La légende du serpent de Ouagadou, dont la tête, repoussant sept fois, fut tranchée par l'amant de la belle Sia, Ahmadou Séfédokoté (ou Ahmadou qui parle peu), et alla tomber au Bouré (d'où l'origine des gisements aurifères de ce pays), et dont la queue brisée, en se tordant, alla choir au Bambouk (origine de sables aurifères de la Falémé et de sa vallée), enveloppe certainement une énigme. Après le dessèchement de ce pays, alors très peuplé, ses habitants durent se disperser pour rechercher des régions plus favorisées. Le plus important groupe d'émigrants alla s'établir au Manding, qui renferme la région du Bouré riche en or; un autre flot migrateur alla se fixer au Bambouk, pays de l'or. La présence de ce métal précieux, découvert par des populations fuyant la famine et la soif, ne devait-elle pas créer une belle légende, dont le merveilleux cacherait la vraie signification ?VIII. Jugement sur Soundiata.
Soundiata a été comparé à l'oseille de Guinée, dont les feuilles et les fruits entrent dans l'alimentation locale et que certains passants cueillent doucement, tandis que d'autres, mécontents 19 les coupent violemment.
Ces gestes sont chantés en ces termes:
Sila da lâ dâ,
Dô i kédi
Do i borondôTraduction :
Sur le bord de la route
Oseille de Guinée qui passe
Les passants doucement
Ou violemment cueillent tes feuilles.IX. Conclusion.
Voilà en résumé la grande et belle figure historique et légendaire de Soundiata Keita, qui est, aux yeux des traditions locales, non seulement le fondateur de la dynastie des Keita, mais le plus brave et le plus grand des Mansa (empereurs ou rois) du Manding.
Mamby Sidibé
Bamako, 1937.Notes
1. Exaltation de Soundiata :
Sin ba kédi Diata Bolo ba kédi Diata nyé ba ti Diala
Diata qui brise la jambe ou le grand bras ou crève le grand il.
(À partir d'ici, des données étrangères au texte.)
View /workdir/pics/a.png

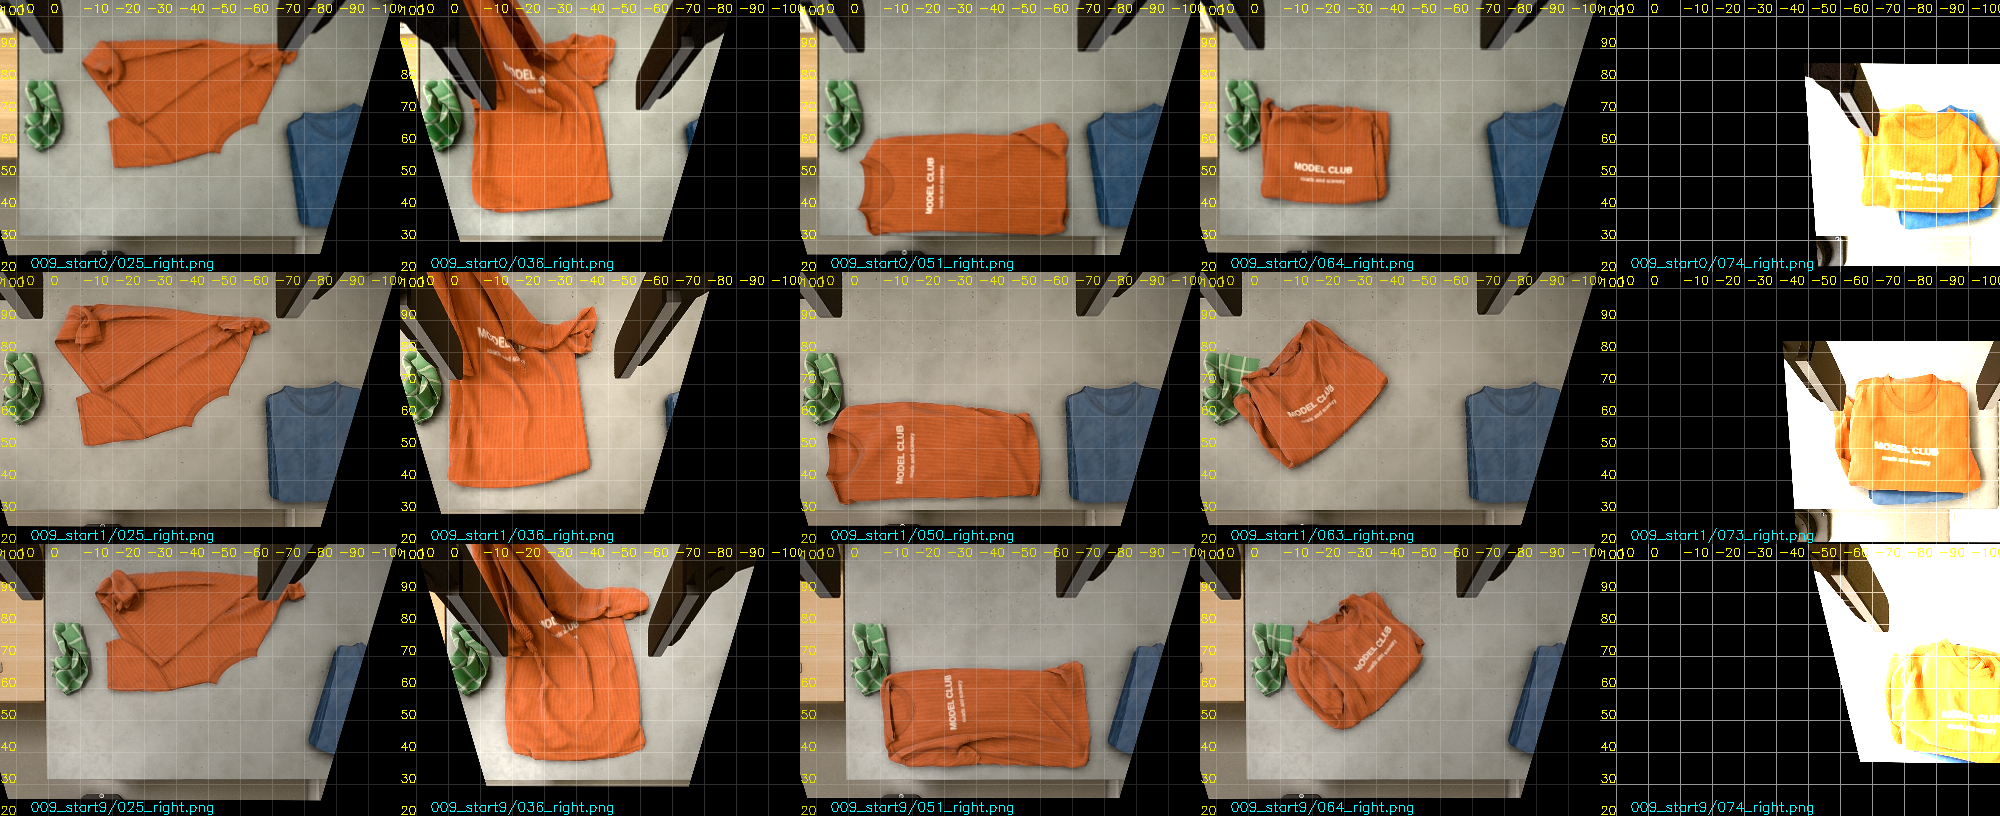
2. En ce pays, les ménagères utilisent les feuilles de certaines pfantes (baobab, oseille de Guinée, etc.) dans la préparation de leurs sauces.
3. Ou encore, bî ô bî bînyokon tê (Aujourd'hui, aujourd'hui, ce jour pour moi n'a pas son pareil).
4. Ou bien hâ hala tâ ki iyala
promène-toi armé de ton arc et de ton carquois.
5. On raconte qu'elle prenait le cur et le foie du gros gibier qu'abattait son frère dans la brousse et qu'elle les apprêtait pour les servir à celui-ci revenu de la chasse (rapidité prodigieuse attribuée à la puissance magique de Sogolon Kolonkan).
6. Car l'empereur de Sosso l'aurait fait mettre à mort s'il avait soupçonné en lui le futur chef du Manding.
7. La légende dit du maïs, alors inconnu en Afrique.
8. Les fusils étaient évidemment inconnus au Soudan. C'est une adaptation moderne de la légende.
9. Il va de soi que la situation de fortune de la famille du défunt permet d'augmenter ou de diminuer cette somme.
10. Soumangourou avait 300 ou 333 femmes, selon les traditions locales.
11. Faute que les griots chantent en ces termes : « Quand les 300 femmes de Soumangourou faisaient la cuisine, toute l'armée n'en avait j'amais assez ; mais la cuisine de la femme de Fakoli était si abondante qu'il en restait après le repas de l'armée. »
12. Entre Koulikoro et Niamina.
13. Ils peuvent s'insulter et se dire d'autres grossièretés sans suite fâcheuse (parenté à plaisanteries).
14. Après avoir dit :
« Allah ! Si tu ne m'as pas trompé, fais en sorte que je ne sois pas déshonoré par les Peuls. » Et alors toute son armée, dit-on encore, lui-même et sa femme préférée se seraient pétrifiés dans le lit du Sankarani ou au bord de cette rivière.
15. On rapporte qu'un Niassarin ne doit jamais voir ce lieu de la défaite de Soundiata ; tous les Massarin se gardent d'y aller.
16. Ce qui fait passer ce prince pour un être extraordinaire. Il y a là, sans nul doute, une exagération.
17. Comme certains événements antérieurs ou postérieurs au VIIe siècle sont rapportés au temps où vécut le prophète Mahomet.
18. On raconte qu'autrefois, seuls les vieux portaient le nom de Keita, tous les jeunes celui de Konaté. Cette distinction n'existe plus. Les femmes du clan Keita se nomment aussi Souko.
19. On ne sait pourquoi : il y a la comparaison de deux gestes symbolisant la louange et la critique, un chef quel qu'il soit étant sujet à l'approbation et à la désapprobation de ses sujets.